Team recovers ancient genomes from dirt, revealing new history of North American bears | Science

A team member records where his team collects rock sediment samples.

Devlin A. Gandy

By Elizabeth Pennisi

When scientists need ancient DNA, they usually have to drill into their teeth or bones – a process that can destroy delicate, sometimes irreplaceable, samples. And that’s assuming they have teeth or bones in the first place.

Now, researchers have shown that they can recover not only high-quality antique DNA from dirt, but also close approximations of the entire genome. The samples in question – from a cave floor in northern Mexico – not only reveal another way to obtain such genetic material, but also help clarify the history of ice bears in North America.

The approach is a “huge breakthrough” for the ancient DNA field, says Anna Linderholm, an archaeologist at Texas A&M University College Station who was not involved in the work. “We only scratch the surface of what is possible when we recover ancient DNA from sediment.”

For the new study, molecular paleoecologist Mikkel Winther Pedersen of the GLOBE Institute at the University of Copenhagen reviewed the Chiquihuite Cave in northern Mexico. Since 2012, he and colleagues have discovered stone tools dating back about 30,000 years, and the team was curious about other inhabitants of the site, including ancient bears.
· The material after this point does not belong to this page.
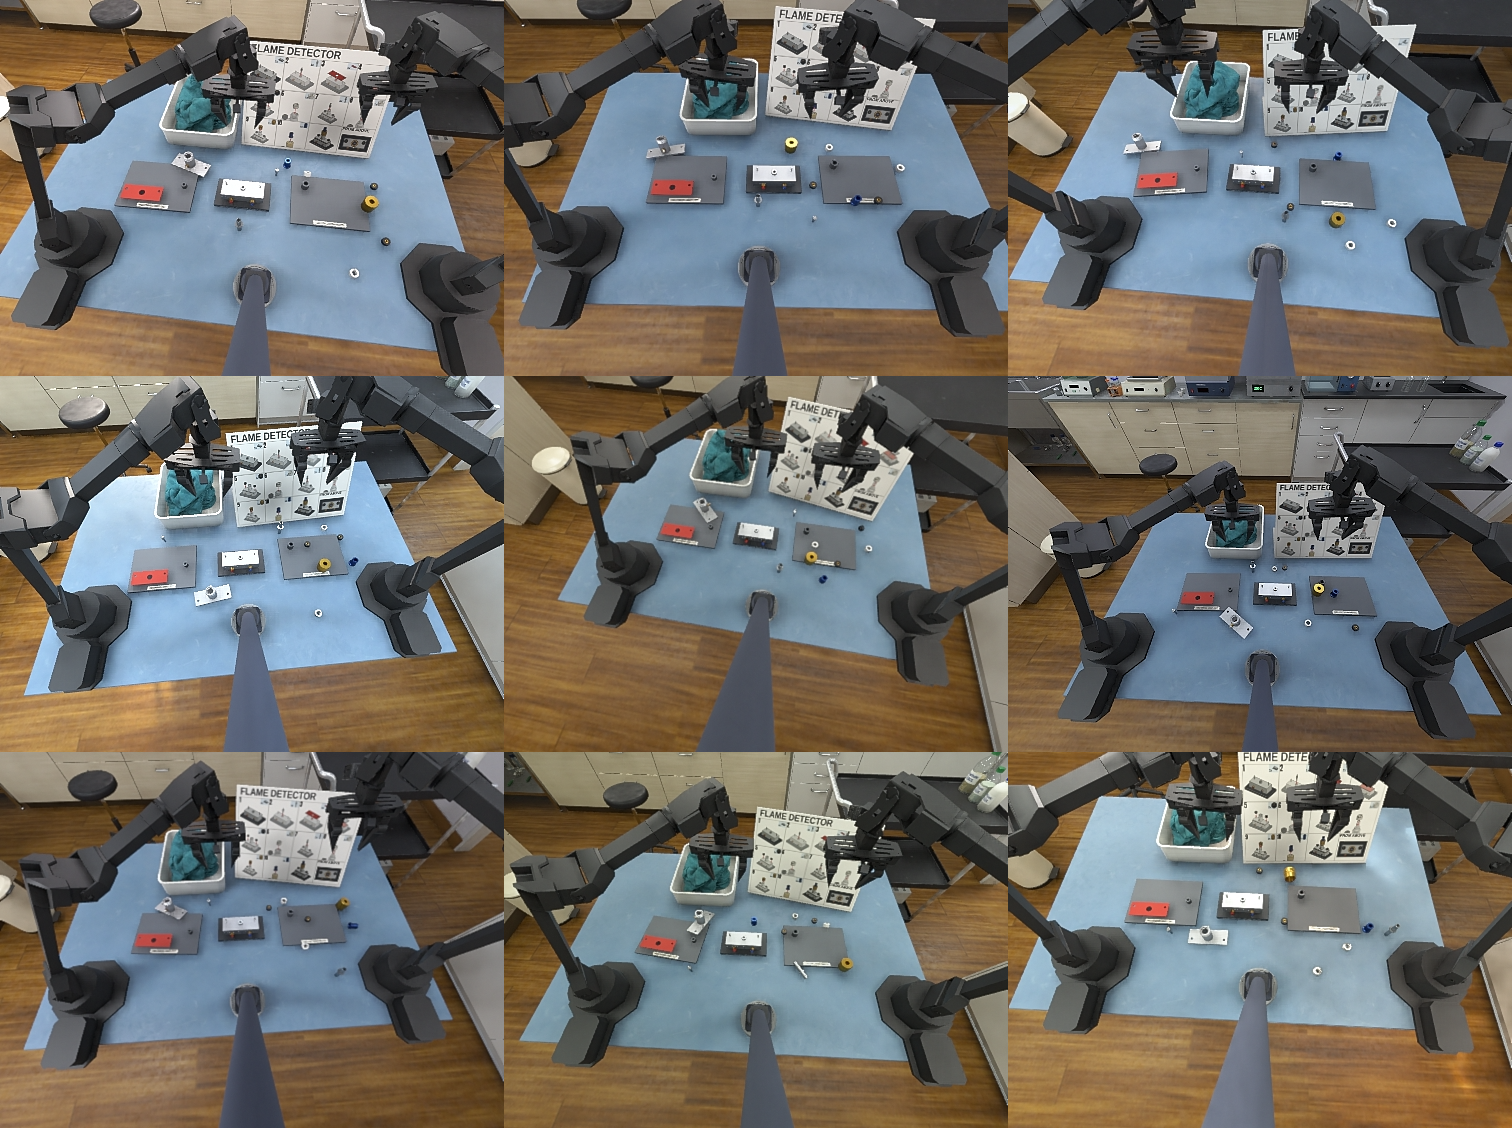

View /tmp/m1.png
The researchers took sediment samples at different levels of the cave floor, recovering DNA from 48 of them.

Instead of simply focusing on obtaining mitochondrial DNA – the small amount of genetic material present in cell centers – as previous studies of DNA in the soil have done, scientists have sequenced all the DNA in each sample. . To do this, they took advantage of techniques that make it possible to decipher billions of bases – or letters – of DNA in just a few days, and developed computer software to manage and analyze all that data. As part of the analysis, they compared the sequenced fragments with the bear’s DNA already in public databases.

From mitochondrial DNA, the researchers were able to determine that black bears (American bear) had long lived in the cave region – at least 3000 years.

Researchers explored the Chiquihuite Cave in northern Mexico to learn more about bears.

Devlin A. Gandy

Nuclear DNA analysis was more difficult because the bear’s genome is billions of bases long, and the fragments were at least the other thousands of bases. So the team put these fragments together and assessed how much of the genome they had, matching soil-derived DNA with existing bear DNA.

Finally, the researchers compiled harsh genomes from three black bears and what turned out to be a giant short-faced bear (we Arctodus), a best-known extinct fossil species in Canada. Pedersen calls his sequenced DNA “environmental genomes” to differentiate them from whole genomes now commonly obtained from living microbes and other organisms.

Researchers didn’t really know how bears went in the last ice age and what happened when the planet warmed again. But comparing the ancient genomes of the black bear with the genomes of the same species in North America, Pedersen’s team found that as the ice disappeared in North America, some black bears headed north to Alaska. Others are paired with black bears from the west, and their descendants later populate the southwestern United States, the team said today in Current biology.

Scientists do not know exactly when these expansions took place in ice-free areas, but only when the world warmed up 12,000 years ago. Some of these bears from the east crossed with other black bears from Alaska and migrated to another part of Alaska. Knowing the relationships between bears that live in different places can be important for conservation efforts, says Pedersen.

Rather than providing information about the history of bears in North America, the paper is also “proof of the concept,” says Ron Pinhasi, a physical anthropologist at the University of Vienna who has been studying ancient DNA for 10 years. it also sequences genomes from ancient soils. “They show how it is possible to analyze ancient DNA from environmental samples in a similar way, as is currently done for DNA from fossil remains.”

In other words, pay attention to several genomes in the old dirt.